25.        Implementing a training strategy

Six handy training protocols are Routine, Observe 'n Listen, Goals, Evidence, Variety and Discipline:

1.          Routine - Unlike say -

             (a)        swimming, where an enthusiast would try to complete two or three @ 1 km (20 x 50m lengths)
            training sessions each week, intent upon building up distance and/or frequency; or
(b)        jogging, where a budding runner could work out a few local runs and complete them regularly,

              by necessity within "residential suburbia" cycle training is often less accessible and 'ipso facto' less structured, depending on access to national parks eg.
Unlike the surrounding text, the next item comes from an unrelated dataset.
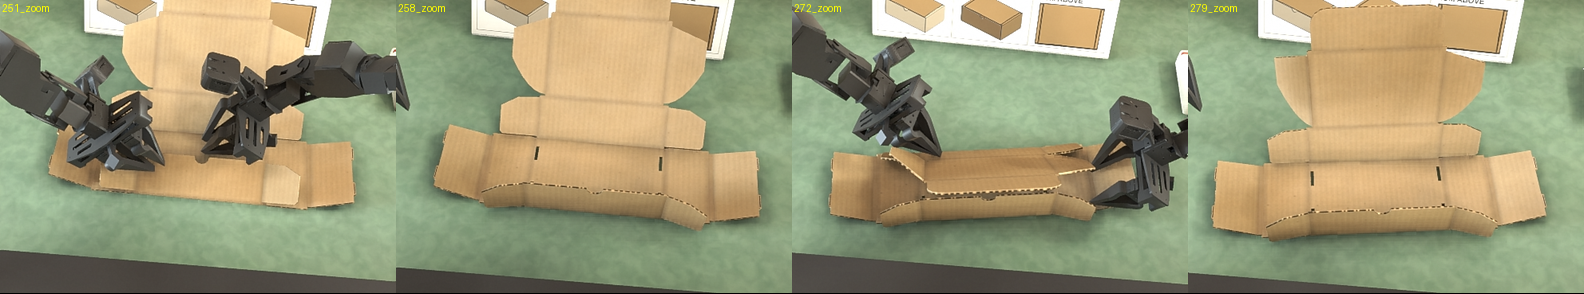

Centennial Park, Royal National Park, Bobbin Head, Akuna Bay/West Head, Windsor/Kurrajong, Macarthur Region, Royal National Park etc. 

              Nonetheless, pick out one, two or three ride routes, and try to routinely complete them at regular intervals. 

2.           Observe 'n Listen  -  When the opportunity presents itself for longer training rides, join an established training ride group which ride further from the perimeter of the "Big Smoke" - for Sydney residents at Mt White, Galston Gorge, Windsor, Cobbitty, Ebenezer, Picton, Saddleback Mtn, Austinmer, Mt Keira etc.  Observing and listening to experienced cyclists is a vital adjunct to "time in the saddle".  Useful websites to source rides and ride groups for NSW include -

*        Push On - Rides Calendar

              *        Bicycles Network Australia - Clubs

3.          Goals  -  Part 23 "Graduating to cycling +100km Sunday rides in a few months" provides 5 reason why energetic adults, which are not obese, can progress their cycling at a faster rate than most other aerobic sports.  Cycling within a ride group of positively minded adults can be heaps of fun.  So join up with a local cycling group with lots of positive minded cycle buddies who have Walked the Talk, having been there and done it, and set lofty targets and goals, intent upon increasing your aggregate ride distances, cadence and average speed.  You may need to talk to the ride group leader to ensure that you can maintain the group's average ride speed.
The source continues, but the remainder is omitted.